By refocusing on one store brand, the Company expects to achieve annual after-tax savings of $20-$25 million, or $0.80-$1.00 per share. The Company notes that the expected annual after-tax savings of as much as $25 million include approximately $15 million from reduced headcount in the home office and approximately $9 million in reduced marketing and store operation expenses.
Anticipated 2009 capital expenditure savings as a result of remodeling 20-25 former Limited Too stores with the less expensive Justice store design package are expected to substantially fund the store signage conversion program. The Company’s 2009 capital expenditures budget is now expected to be approximately $45-50 million. The Company expects to record a charge of approximately $18 million, or $0.45 per share, in the second half of 2008 related to the brand transition including severance, removal of Limited Too signage, asset impairments related to IT and store closings. Tween Brands plans to close 26 underperforming Limited Too stores by the end of fiscal 2008 and monitor an additional 90 former Limited Too locations for possible off-mall relocation under the Justice brand. In a limited number of prior conversions from Limited Too, the new Justice stores have done equal or more volume, and in a few cases, significantly more.
"This is a bold strategy to capitalize on the tremendous success of Justice and the changing trends in our economy and our customers’ preferences,” said Tween Brands chairman and chief executive officer Mike Rayden. "Especially in these tough economic times, our customers are seeking the more value-oriented apparel available at Justice, which is priced on average approximately 20-25% lower than Limited Too.”

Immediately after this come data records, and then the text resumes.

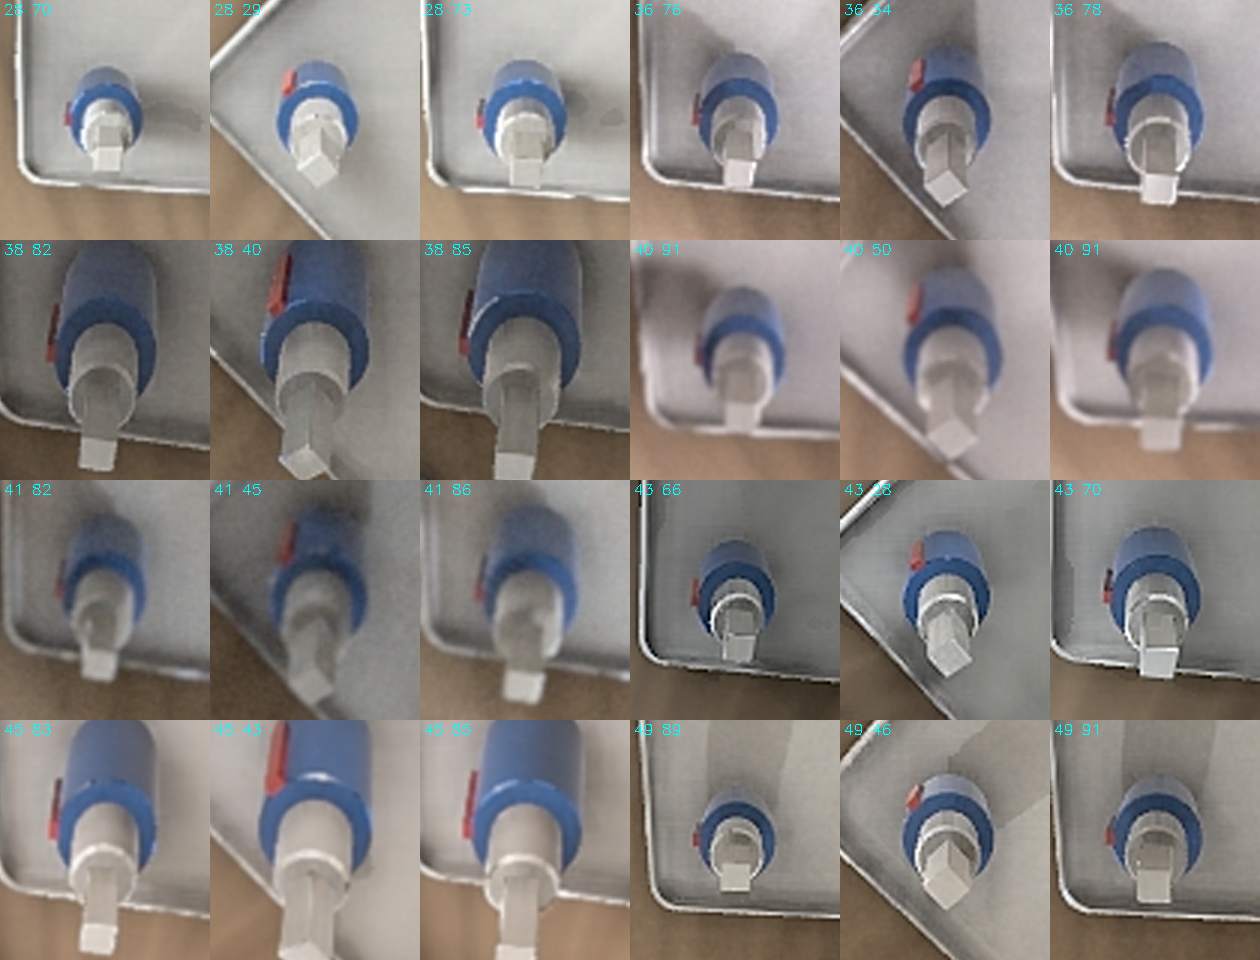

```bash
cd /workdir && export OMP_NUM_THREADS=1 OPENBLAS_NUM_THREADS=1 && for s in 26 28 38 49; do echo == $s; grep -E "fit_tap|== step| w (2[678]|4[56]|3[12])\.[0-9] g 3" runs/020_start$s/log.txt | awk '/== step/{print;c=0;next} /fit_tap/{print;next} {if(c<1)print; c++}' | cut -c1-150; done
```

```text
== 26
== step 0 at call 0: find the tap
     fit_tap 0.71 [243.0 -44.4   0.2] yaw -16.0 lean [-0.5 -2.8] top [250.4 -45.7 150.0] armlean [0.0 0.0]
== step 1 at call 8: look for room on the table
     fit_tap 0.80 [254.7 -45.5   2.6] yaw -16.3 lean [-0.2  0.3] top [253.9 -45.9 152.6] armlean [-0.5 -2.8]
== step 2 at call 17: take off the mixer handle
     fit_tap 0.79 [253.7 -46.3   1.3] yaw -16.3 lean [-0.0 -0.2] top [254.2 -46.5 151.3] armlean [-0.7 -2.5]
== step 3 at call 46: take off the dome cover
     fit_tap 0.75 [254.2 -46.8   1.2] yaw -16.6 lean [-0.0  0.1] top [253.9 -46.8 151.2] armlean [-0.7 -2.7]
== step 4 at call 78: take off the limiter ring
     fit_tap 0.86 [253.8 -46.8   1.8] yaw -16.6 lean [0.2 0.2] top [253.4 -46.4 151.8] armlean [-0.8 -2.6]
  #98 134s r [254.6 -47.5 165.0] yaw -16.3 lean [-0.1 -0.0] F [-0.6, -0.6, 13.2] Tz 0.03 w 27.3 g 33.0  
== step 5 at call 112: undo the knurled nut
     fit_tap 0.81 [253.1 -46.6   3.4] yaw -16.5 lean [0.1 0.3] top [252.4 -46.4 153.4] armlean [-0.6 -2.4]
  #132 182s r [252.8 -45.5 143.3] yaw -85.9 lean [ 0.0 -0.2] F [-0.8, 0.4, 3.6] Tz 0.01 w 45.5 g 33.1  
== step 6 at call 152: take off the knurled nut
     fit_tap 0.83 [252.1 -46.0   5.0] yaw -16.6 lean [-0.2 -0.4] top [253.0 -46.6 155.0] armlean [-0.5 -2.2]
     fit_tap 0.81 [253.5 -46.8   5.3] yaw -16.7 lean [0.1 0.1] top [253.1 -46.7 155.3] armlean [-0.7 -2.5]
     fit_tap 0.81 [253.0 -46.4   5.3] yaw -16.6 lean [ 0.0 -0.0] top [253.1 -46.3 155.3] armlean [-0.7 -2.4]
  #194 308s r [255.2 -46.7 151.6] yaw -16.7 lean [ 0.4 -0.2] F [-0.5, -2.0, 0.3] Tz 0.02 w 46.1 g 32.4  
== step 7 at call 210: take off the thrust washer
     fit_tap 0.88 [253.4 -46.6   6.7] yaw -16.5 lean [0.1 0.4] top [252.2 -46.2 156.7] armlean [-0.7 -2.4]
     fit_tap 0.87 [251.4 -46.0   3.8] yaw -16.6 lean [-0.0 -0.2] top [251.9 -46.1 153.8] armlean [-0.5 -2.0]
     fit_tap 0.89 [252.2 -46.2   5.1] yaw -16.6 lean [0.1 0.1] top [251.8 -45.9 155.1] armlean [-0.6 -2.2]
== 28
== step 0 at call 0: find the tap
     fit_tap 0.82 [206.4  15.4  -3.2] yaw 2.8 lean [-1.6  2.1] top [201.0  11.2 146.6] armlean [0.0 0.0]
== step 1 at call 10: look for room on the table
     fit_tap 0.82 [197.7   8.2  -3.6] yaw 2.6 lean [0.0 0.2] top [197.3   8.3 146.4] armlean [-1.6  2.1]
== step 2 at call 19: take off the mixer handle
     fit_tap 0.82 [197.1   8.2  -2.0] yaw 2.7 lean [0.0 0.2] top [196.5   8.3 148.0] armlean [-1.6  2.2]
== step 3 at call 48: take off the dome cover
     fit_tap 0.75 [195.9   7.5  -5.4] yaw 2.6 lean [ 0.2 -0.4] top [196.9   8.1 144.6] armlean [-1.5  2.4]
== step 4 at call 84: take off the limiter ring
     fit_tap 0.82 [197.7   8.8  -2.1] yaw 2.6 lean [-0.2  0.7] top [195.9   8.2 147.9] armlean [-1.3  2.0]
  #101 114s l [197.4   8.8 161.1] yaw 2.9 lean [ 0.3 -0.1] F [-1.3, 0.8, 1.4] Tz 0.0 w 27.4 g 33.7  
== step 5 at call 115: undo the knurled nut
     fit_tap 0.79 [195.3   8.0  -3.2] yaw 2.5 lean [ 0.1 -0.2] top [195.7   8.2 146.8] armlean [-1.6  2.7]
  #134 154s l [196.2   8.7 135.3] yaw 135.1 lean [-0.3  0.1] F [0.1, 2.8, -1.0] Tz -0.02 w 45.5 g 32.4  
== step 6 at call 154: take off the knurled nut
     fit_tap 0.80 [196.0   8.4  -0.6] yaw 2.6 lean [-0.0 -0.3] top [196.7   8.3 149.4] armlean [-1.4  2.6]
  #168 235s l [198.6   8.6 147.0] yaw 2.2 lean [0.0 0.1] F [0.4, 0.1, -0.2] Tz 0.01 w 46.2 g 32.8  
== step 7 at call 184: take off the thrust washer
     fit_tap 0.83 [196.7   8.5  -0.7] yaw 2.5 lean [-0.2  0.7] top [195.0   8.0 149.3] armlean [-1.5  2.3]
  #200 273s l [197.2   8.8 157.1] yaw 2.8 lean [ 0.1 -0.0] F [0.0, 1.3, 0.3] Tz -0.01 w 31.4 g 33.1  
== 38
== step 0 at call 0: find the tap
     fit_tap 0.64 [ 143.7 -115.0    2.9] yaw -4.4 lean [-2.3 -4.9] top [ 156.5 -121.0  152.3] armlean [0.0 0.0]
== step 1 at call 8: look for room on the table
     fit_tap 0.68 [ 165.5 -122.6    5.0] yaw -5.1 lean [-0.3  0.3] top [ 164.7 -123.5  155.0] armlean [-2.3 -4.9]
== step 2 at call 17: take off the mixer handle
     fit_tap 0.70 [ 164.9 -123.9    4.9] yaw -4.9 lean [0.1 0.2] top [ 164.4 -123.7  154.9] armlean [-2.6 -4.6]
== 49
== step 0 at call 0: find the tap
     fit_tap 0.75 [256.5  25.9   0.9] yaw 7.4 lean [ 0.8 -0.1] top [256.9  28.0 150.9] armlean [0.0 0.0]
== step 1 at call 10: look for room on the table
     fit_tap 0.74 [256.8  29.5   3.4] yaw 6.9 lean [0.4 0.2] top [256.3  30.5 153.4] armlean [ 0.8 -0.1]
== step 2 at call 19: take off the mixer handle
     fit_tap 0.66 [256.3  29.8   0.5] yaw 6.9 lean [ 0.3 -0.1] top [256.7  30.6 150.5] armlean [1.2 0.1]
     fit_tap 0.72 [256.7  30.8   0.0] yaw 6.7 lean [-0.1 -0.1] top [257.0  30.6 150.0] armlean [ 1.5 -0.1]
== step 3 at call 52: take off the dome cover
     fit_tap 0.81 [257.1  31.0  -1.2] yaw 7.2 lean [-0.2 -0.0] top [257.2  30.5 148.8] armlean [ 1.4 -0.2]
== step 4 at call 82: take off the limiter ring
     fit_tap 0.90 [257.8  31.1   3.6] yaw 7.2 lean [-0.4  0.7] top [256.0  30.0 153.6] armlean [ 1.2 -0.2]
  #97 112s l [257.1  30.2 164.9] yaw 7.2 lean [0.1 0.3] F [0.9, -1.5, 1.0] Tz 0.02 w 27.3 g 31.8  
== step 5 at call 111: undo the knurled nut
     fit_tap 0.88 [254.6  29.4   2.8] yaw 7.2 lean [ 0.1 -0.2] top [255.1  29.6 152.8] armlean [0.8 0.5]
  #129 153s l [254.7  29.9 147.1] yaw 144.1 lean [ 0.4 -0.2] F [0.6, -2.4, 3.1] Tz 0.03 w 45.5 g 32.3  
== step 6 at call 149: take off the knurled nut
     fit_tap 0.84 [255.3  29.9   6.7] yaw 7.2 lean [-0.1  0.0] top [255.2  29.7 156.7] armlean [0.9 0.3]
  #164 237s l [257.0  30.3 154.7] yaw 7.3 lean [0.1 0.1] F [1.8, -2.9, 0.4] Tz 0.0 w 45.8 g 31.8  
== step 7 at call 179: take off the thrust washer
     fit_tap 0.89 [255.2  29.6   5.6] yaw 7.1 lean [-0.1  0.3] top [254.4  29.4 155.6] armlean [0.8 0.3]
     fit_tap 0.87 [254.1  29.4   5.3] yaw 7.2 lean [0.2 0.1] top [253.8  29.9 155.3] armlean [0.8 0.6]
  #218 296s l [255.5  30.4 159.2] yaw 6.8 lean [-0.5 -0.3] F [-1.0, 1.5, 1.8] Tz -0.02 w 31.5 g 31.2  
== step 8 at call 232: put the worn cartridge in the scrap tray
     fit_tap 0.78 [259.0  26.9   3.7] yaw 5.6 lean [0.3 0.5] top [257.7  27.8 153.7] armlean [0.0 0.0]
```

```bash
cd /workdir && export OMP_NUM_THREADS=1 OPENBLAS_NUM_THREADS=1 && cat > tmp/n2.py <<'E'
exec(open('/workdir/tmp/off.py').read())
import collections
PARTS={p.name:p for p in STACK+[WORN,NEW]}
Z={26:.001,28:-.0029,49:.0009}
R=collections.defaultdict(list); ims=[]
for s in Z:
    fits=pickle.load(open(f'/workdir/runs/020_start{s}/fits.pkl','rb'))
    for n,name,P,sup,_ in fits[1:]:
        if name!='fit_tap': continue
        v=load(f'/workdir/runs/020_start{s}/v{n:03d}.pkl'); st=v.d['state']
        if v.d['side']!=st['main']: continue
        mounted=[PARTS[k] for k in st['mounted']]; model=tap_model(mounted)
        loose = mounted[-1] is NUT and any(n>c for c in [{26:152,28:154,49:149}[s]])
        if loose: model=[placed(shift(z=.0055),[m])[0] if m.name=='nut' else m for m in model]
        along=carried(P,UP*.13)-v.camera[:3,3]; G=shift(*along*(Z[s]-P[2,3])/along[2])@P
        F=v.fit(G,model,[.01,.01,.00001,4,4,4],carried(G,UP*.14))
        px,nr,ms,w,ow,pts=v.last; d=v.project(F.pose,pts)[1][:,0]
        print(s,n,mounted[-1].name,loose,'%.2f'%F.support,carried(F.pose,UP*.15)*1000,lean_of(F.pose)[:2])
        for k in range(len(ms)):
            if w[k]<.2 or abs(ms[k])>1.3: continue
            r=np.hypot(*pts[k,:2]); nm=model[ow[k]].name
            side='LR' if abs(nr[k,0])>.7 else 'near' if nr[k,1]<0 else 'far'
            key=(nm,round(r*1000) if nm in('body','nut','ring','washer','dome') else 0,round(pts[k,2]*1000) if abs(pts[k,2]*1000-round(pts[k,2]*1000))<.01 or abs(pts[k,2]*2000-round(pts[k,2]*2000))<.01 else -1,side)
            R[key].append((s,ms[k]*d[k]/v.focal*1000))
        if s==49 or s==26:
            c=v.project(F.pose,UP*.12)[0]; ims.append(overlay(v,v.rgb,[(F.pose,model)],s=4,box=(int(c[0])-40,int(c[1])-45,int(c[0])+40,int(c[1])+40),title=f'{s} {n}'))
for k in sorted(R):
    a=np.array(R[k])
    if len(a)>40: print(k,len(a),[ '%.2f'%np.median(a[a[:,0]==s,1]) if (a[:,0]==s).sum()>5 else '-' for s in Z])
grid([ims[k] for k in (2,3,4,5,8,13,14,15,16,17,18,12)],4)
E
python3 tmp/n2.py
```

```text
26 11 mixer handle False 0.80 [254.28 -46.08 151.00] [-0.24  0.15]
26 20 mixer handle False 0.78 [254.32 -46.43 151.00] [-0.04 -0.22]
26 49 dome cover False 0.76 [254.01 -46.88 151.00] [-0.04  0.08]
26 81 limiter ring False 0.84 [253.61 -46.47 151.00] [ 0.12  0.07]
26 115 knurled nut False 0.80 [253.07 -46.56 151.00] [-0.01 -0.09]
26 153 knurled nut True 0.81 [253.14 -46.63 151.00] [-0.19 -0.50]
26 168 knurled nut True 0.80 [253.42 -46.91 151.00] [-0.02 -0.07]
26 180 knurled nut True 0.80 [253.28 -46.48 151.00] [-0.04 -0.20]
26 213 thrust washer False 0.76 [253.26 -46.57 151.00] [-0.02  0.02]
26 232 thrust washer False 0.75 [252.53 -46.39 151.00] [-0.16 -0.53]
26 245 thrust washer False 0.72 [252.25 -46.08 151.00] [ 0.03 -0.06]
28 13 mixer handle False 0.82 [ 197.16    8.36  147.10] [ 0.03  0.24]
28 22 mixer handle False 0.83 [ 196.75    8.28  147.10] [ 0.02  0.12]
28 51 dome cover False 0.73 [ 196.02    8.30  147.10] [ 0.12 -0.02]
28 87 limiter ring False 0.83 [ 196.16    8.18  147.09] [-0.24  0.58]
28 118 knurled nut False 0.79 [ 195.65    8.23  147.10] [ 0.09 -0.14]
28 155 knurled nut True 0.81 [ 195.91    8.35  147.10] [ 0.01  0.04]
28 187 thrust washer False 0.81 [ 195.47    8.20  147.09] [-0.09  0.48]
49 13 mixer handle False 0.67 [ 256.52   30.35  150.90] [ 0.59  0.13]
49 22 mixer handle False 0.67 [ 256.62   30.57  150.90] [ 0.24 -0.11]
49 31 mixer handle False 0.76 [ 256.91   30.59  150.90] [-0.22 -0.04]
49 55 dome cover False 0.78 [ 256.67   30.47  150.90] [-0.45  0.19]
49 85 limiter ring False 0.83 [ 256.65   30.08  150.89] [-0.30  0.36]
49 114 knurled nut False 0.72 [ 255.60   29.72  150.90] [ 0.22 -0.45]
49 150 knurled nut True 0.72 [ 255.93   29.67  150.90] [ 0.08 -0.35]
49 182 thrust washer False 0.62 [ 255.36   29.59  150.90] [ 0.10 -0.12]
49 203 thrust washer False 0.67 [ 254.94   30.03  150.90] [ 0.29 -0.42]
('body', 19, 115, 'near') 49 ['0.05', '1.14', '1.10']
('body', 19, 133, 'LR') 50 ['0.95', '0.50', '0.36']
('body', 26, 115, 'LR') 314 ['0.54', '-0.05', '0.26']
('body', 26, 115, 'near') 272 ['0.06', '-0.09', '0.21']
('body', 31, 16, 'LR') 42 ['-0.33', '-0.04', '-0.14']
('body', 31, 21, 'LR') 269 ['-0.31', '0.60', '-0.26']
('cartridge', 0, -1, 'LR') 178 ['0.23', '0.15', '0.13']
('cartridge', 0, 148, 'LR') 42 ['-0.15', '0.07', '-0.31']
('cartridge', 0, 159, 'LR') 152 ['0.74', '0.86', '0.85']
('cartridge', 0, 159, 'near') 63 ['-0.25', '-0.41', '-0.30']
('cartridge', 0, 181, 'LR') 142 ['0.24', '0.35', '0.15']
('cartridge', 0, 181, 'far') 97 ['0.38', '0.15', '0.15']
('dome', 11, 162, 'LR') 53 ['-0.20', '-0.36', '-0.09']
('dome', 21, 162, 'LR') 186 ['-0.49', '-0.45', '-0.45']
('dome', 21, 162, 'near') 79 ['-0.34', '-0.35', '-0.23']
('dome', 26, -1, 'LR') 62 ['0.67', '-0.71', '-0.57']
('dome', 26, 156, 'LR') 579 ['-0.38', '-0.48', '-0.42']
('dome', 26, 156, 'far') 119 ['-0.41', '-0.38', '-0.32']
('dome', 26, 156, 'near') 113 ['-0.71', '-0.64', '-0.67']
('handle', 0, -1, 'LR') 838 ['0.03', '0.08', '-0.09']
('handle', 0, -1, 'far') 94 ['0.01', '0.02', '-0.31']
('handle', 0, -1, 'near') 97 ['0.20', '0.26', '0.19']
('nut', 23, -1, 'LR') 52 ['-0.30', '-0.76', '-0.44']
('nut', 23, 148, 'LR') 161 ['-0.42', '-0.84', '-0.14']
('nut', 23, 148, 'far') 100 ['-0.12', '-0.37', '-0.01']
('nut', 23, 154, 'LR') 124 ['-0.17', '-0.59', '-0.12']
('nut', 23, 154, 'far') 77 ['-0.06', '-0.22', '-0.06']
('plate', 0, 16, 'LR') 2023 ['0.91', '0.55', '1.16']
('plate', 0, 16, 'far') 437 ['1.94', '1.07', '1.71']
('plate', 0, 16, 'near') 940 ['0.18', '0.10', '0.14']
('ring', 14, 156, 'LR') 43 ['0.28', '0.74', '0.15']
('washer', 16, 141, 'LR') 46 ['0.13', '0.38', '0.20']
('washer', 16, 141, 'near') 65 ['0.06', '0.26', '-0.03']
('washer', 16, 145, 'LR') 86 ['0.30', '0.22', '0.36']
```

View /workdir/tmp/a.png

Noting that the Limited Too brand was established in 1987, Rayden continued: "Limited Too was the brand that introduced great fashion to tween girls, but our customers are looking for the next great thing and their parents want more value for their dollar. We believe Justice fits that bill as evidenced by strong sales comps at Justice and weaker comps at Limited Too, including this quarter’s results. In fact, from fiscal year 2005 to fiscal year 2007, overall net sales at Tween Brands have increased 34%, yet our operating income has increased only 2% due in large part to the significant investments we have made to differentiate Justice and Limited Too.
Rayden concluded, "We are financially sound. We have good liquidity and the right people to execute this transition. We believe this strategy will create value and excitement for our customers and enhance returns for our shareholders.”
Second Quarter 2008 Results
For the second quarter, ending August 2, 2008, the Company reported a loss per diluted share of $0.27 on a net loss of $6.7 million, compared to earnings per diluted share of $0.07 on net income of $2.1 million reported for the second quarter 2007.
Performance Analysis
Net sales for the second quarter of 2008 were $223.1 million, a 4% increase on the $213.7 million in net sales for the 2007 quarter. Justice sales were $69.3 million. Limited Too sales were $145.0 million. The net sales increase of 4% was primarily driven by new store sales growth of 12% offset by a decrease in comparable store sales of 8%, with Limited Too’s comp store sales down 11% and Justice’s comp store sales up 3%. The company's e-commerce sales increased 22%.
In early April, the Company disclosed that Limited Too's sales were weak for the second half of February and much of March due to a lack of spring color within its sportswear assortment, along with the absence of a meaningful casual bottoms business. The Company also said that given a more difficult retail environment, customers appeared to be trading down in their apparel shopping, choosing lower price or sale items and buying fewer of them.
Commenting on the second quarter results, Rayden said: "Our results are extremely disappointing. While we have corrected Limited Too’s spring merchandising difficulties, the macro-economic trends we began to see affecting Limited Too in the last several quarters accelerated dramatically in the second quarter.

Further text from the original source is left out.